Pakistani Christians Fleeing Muslim Persecution Die in Thai Migrant Camps

Another Pakistani Christian has died in Thailand due to the deplorable conditions inside the country’s immigration center. The latest raid led to many arrests on December 20.

Pervaiz Ghouri Masih, 53, died from a tumor and a heart condition as he suffered inside the cells. The British Pakistani Christians Association (BPCA) reported officials did not provide Masih with a table, chair, or bed “despite his sallow appearance and intimated poor health.”

On December 30, Samina Faisal passed away after authorities denied her the proper medication for her heart condition, high blood pressure, and shrinking kidney.

“Pakistani Christian asylum seekers seized in such raids are taken either to the Immigrant Detention Centre or the Central Criminal Jail, and conditions in both are horrific with massive overcrowding, pitifully poor nutrition and the resultant disease epidemics,” explained BPCA Chairman Wilson Chowdhry. “In these latest raids at least 80 percent of the detainees were women and girls, along with babies and other children.”

Thailand has been cracking down on the Pakistani Christians “who’ve overstayed their visas.”

BPCA is one organization that is attempting to raise funds to release the Christians. The Thailand government demands £1,000 ($1,442.50) for each prisoner.

But Pakistani Christians face hardship as soon as they step on the Thailand border.
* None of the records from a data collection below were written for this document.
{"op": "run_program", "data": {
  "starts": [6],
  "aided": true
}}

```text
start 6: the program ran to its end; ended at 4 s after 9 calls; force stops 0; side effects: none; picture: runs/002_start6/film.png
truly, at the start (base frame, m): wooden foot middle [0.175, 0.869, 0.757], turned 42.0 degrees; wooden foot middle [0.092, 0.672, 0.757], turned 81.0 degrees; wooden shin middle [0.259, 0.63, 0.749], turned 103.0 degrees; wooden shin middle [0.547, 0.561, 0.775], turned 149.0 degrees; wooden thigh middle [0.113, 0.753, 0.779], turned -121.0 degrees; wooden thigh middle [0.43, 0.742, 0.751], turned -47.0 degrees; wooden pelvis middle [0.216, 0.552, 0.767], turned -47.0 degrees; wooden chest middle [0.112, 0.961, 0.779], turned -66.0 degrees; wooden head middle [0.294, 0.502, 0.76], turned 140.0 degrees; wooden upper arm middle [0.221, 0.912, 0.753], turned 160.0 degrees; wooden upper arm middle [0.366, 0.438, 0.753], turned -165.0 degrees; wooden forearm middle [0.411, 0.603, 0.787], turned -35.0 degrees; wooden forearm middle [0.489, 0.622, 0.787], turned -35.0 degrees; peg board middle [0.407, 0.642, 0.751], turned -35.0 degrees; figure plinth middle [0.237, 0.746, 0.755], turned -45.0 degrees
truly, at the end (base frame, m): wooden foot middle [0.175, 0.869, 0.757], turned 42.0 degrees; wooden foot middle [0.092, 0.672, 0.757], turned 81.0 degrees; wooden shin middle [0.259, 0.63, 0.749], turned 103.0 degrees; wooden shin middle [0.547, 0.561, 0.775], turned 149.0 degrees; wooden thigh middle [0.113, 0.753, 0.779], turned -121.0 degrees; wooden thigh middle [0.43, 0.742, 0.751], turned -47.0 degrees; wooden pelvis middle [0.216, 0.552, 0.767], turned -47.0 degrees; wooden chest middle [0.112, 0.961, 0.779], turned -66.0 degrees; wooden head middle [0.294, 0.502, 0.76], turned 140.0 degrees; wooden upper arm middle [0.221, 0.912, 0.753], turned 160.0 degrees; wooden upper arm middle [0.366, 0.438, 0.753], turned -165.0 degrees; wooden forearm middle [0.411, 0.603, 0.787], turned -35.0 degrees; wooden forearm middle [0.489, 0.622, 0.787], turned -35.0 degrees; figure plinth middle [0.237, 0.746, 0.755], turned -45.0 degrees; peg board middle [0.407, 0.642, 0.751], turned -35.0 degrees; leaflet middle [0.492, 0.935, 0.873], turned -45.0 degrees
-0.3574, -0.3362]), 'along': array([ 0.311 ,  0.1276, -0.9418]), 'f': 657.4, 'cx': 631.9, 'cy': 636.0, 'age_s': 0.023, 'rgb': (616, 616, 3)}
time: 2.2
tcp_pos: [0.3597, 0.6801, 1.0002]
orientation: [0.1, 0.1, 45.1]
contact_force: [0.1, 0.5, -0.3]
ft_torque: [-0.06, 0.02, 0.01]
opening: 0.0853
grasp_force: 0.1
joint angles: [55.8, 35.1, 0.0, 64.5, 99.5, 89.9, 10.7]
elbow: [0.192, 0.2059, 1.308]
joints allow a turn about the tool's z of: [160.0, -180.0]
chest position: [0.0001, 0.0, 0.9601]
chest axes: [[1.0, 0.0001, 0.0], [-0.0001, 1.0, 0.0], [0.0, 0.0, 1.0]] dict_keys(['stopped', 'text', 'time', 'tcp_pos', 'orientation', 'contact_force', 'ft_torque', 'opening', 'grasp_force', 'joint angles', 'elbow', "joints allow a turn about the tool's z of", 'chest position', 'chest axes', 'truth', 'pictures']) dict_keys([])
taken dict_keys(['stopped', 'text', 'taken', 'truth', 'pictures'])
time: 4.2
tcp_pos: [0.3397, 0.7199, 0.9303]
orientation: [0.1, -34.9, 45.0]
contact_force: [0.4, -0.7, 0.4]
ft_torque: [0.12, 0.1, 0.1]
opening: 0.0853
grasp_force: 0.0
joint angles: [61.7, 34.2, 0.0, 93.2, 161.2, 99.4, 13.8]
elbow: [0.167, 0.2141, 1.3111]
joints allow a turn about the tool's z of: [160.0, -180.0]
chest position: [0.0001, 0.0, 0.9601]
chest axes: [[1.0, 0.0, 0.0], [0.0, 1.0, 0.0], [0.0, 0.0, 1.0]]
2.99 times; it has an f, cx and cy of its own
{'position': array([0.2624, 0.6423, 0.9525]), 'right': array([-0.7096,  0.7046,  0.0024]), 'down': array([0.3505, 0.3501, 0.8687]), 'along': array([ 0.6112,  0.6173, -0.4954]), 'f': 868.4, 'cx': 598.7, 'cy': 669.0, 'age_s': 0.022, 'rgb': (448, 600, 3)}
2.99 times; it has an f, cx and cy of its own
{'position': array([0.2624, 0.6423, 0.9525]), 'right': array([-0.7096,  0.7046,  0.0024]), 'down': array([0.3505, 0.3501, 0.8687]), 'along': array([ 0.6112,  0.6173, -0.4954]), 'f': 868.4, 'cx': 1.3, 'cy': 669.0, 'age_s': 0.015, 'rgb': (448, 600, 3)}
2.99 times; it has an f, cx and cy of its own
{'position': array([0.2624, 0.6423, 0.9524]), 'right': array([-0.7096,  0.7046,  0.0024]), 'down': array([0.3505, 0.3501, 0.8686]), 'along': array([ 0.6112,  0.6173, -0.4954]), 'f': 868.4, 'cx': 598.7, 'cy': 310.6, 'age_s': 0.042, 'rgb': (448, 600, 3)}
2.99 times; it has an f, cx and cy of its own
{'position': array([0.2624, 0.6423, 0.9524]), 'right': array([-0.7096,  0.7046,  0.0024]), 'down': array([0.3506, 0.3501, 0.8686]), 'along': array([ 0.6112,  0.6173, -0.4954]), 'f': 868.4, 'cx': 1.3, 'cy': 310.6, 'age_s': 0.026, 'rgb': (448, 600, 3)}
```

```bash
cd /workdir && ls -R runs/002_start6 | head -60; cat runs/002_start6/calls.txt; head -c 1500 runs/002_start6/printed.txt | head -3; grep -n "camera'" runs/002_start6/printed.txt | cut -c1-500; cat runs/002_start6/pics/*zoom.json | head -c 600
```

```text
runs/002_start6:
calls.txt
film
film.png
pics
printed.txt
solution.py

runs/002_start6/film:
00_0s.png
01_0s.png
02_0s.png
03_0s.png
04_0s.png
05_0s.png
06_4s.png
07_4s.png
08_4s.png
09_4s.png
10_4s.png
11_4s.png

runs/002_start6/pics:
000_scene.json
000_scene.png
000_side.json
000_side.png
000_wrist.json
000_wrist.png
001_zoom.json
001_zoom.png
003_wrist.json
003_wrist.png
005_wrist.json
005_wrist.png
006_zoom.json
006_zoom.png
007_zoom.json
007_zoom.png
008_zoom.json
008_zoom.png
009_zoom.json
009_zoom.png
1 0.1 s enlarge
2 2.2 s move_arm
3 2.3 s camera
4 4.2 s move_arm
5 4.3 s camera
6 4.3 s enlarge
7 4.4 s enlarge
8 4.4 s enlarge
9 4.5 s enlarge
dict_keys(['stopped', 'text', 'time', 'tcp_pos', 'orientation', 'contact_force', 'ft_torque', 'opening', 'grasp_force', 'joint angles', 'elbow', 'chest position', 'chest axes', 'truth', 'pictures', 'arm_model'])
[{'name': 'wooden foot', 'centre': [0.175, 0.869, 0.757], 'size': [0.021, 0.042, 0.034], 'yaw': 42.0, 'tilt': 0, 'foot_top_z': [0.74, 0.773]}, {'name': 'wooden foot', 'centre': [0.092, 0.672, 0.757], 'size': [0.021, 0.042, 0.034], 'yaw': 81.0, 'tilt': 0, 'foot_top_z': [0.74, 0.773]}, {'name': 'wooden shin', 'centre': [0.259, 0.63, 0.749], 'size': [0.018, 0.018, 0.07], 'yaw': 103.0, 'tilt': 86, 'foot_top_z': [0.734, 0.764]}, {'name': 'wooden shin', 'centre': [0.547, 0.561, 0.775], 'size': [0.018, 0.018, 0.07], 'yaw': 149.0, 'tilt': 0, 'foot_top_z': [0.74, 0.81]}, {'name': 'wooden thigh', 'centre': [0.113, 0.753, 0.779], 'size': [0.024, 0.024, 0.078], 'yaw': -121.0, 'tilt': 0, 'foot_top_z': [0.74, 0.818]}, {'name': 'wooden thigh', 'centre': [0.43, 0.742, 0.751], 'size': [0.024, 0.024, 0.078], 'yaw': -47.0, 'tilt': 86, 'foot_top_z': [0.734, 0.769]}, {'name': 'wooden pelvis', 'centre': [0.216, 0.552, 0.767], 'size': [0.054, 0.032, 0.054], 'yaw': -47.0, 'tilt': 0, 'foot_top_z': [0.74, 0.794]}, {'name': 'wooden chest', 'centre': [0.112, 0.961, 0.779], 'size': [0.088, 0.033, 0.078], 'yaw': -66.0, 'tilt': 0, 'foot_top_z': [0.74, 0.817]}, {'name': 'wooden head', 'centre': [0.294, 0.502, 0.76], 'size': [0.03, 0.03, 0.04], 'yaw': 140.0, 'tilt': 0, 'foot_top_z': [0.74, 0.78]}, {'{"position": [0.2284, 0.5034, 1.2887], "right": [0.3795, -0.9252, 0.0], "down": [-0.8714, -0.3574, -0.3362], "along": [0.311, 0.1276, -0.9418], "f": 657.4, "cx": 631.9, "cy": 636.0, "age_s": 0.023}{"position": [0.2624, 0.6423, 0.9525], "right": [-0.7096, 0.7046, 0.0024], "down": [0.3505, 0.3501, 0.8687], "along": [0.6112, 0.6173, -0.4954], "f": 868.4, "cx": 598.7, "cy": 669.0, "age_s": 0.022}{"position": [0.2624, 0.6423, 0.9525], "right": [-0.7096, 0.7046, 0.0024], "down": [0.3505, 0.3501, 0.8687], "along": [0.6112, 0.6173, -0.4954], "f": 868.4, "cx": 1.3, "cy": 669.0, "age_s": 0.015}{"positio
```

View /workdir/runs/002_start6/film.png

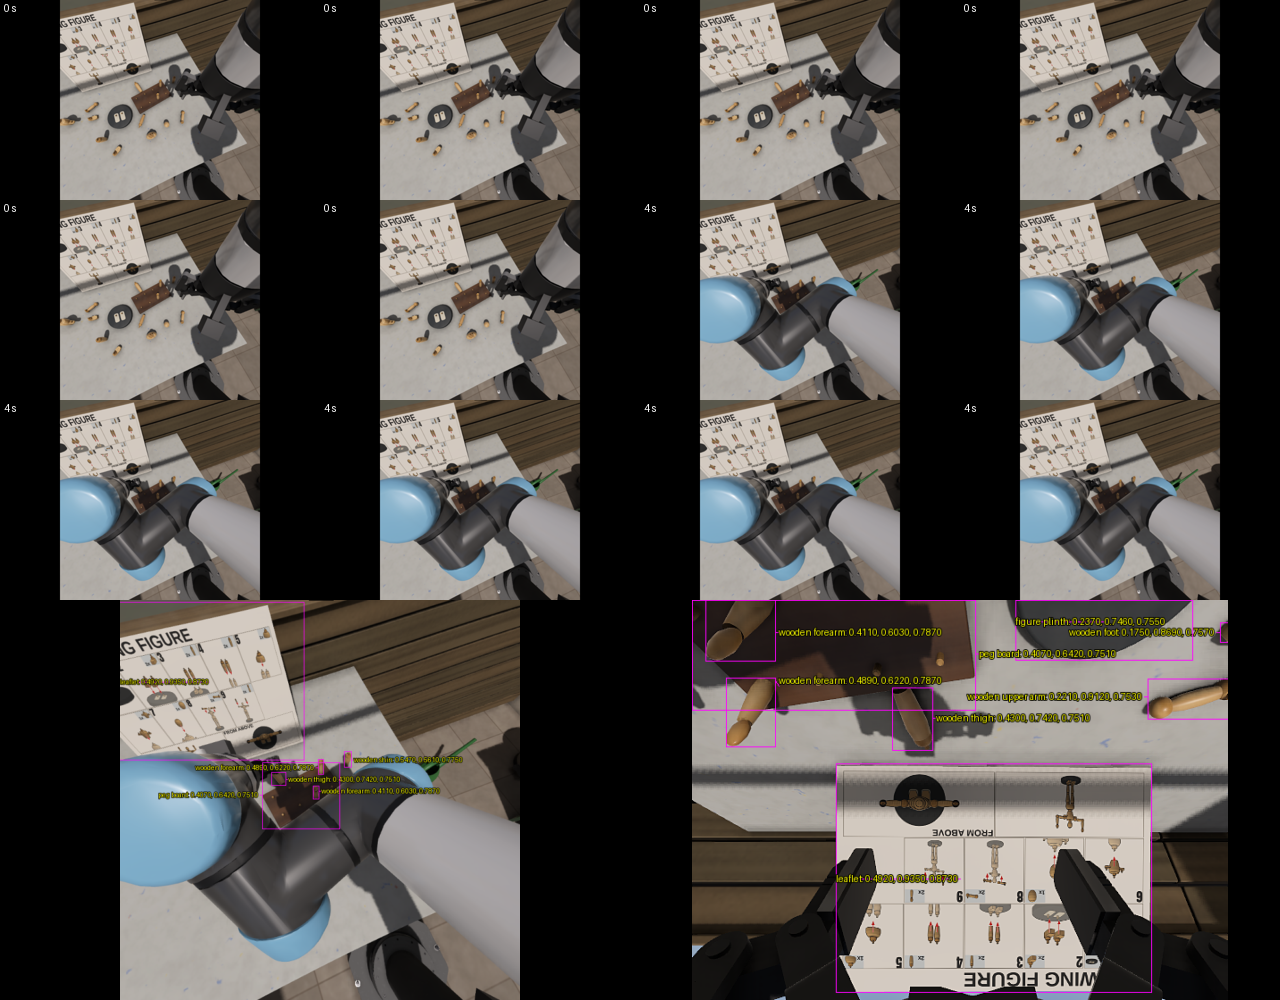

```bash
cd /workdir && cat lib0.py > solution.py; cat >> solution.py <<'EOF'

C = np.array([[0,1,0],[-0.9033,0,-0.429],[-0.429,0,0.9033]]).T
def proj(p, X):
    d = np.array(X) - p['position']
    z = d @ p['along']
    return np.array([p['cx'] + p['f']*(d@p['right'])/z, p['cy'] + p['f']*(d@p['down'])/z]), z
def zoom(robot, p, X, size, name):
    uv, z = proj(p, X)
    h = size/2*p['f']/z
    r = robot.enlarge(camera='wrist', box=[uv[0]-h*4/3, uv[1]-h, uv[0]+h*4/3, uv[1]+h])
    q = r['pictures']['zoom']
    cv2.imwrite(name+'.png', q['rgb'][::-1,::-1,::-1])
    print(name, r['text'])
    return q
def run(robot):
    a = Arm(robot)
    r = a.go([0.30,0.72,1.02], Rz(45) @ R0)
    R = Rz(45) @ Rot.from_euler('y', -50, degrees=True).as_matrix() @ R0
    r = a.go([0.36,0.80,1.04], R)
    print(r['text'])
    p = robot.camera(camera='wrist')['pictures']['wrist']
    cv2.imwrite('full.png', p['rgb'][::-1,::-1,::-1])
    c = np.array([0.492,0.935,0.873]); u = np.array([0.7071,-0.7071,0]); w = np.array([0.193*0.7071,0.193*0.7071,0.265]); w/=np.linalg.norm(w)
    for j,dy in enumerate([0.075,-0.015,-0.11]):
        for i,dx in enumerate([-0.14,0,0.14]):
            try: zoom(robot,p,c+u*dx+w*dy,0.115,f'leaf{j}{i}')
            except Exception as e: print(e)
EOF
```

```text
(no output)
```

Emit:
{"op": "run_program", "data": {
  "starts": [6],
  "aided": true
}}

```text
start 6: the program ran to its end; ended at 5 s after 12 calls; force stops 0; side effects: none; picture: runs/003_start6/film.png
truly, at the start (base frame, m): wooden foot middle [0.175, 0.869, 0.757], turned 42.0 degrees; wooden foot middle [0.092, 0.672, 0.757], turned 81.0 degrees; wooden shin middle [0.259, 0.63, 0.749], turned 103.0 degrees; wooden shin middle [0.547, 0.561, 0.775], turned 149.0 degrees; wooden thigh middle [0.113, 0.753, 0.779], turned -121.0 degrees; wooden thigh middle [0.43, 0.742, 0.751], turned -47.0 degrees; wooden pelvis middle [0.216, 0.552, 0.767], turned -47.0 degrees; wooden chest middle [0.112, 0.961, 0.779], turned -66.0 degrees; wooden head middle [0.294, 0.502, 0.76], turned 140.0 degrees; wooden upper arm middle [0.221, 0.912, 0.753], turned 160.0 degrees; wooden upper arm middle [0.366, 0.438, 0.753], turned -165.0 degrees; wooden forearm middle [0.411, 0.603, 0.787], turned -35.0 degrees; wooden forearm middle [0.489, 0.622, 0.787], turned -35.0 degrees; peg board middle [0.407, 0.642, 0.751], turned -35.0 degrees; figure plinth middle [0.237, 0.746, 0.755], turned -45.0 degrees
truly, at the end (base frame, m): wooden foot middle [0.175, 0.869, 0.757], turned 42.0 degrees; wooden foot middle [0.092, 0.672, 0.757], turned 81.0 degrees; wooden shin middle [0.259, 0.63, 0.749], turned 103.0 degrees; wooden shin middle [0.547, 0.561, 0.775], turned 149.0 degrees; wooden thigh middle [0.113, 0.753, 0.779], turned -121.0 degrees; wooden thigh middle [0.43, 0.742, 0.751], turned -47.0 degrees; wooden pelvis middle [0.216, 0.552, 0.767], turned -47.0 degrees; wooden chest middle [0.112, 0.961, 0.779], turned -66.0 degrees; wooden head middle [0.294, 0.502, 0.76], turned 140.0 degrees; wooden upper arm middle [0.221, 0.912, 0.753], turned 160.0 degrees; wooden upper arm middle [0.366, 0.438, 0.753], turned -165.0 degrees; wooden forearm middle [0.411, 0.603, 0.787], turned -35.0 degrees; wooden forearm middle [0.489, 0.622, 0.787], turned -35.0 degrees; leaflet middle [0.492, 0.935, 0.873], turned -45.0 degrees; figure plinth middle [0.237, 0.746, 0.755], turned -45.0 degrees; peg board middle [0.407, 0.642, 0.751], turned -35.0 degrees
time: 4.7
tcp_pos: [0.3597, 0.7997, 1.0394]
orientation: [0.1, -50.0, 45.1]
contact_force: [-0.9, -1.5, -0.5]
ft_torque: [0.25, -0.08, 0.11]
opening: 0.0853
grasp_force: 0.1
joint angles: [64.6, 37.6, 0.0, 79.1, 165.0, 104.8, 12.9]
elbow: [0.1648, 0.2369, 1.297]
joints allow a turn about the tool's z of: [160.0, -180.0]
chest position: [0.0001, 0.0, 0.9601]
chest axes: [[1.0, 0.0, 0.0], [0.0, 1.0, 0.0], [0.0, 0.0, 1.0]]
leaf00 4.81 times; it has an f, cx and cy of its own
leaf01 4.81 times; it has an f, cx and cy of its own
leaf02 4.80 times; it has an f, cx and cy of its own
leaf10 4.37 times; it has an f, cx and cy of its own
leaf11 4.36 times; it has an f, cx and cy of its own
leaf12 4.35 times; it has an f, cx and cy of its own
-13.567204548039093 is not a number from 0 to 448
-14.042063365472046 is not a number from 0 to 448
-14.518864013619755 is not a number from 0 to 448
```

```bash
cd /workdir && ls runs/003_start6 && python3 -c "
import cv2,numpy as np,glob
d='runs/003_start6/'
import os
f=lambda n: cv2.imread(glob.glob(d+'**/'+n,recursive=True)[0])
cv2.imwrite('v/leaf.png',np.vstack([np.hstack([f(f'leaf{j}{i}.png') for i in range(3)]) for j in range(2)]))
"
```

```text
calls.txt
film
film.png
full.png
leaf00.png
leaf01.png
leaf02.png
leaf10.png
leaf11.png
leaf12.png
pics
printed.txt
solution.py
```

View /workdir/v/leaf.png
The people have to pay a bribe or fine to border guards in order to pass.

“We refused twice and they would not let us pass but on the third time we finally paid,” said refugee Raymond John, who paid $1,100.

Christians in Pakistan flee to Thailand to escape persecution. But “Thailand is not a signatory to the 1951 Refugee Convention or its 1967 Protocol, and does not have a formal national asylum framework” so the country treats the Christians as illegal immigrants. Even if the United Nations High Commissioner for Refugees (UNCHR) declares the Christians as “genuine refugees,” the government often “will not grant asylum status” to them.

The UNCHR defines a refugee as:

A person who owing to a well-founded fear of being persecuted for reasons of race, religion, nationality, membership of a particular social group or political opinion, is outside the country of his nationality and is unable or, owing to such fear, is unwilling to avail himself of the protection of that country; or who, not having a nationality and being outside the country of his former habitual residence as a result of such events, is unable or, owing to such fear, is unwilling to return to it.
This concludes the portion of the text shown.